Higher interest rates are primarily responsible for the current love affair with cash. With the base rate settled for the time being at 5.25% – compared to 0.1% in early December 2021 – cash is sexy again. A clutch of deposit takers are paying savers more than 5%. Santa and his helpful reindeers, it seems, have come early.
There are also other factors at play. A difficult economic backdrop, fuelled by fears of a global recession and heightened geopolitical tensions, is causing many households to batten down the financial hatches and de-risk their wealth. As official figures confirmed last week, UK economic growth in the third quarter of this year ground to a halt.
As a result, saving, rather than investing, has become the order of the day. And with inflation now down to 4.6%, the lure of cash will not go away in a hurry.

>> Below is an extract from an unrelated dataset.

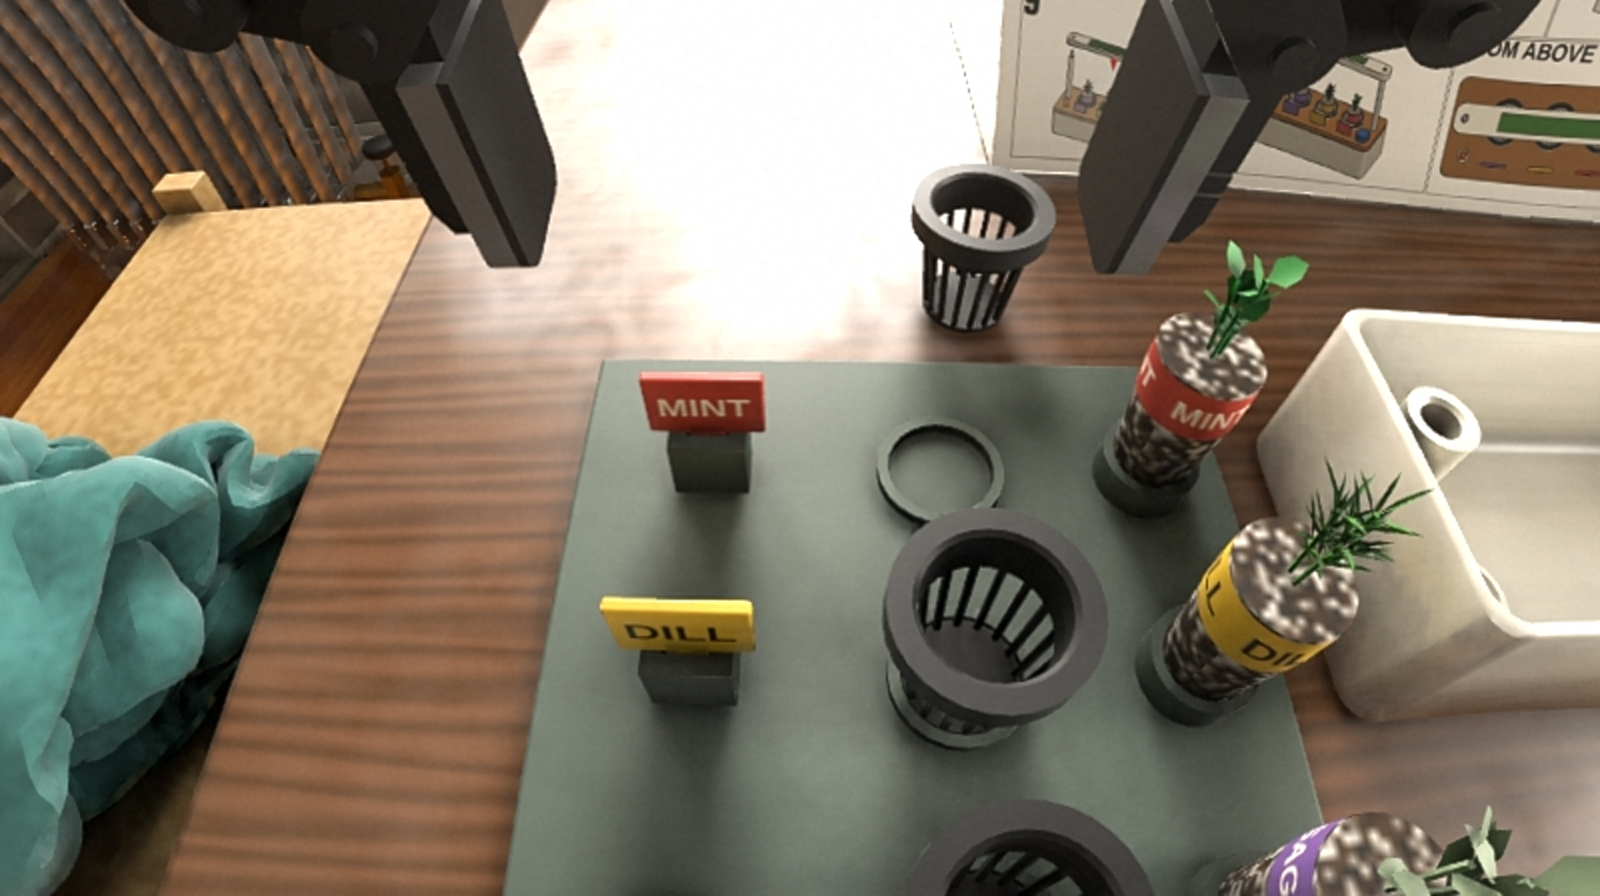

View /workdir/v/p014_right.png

And of course, the FTSE 100 index, the UK’s showcase index, is currently going nowhere. So far this year, it is down around 1% – and over five years, it is up a measly 7% excluding dividends. For the time being, it remains in limbo land. The FTSE All-Share index, the broadest barometer of UK share prices, has performed no better.
According to data released earlier this month by global funds network Calastone, investors are literally heading for the hills. They are jettisoning investment funds – especially those with an equity bent – with a keenness matching that of guests throwing confetti at a wedding couple.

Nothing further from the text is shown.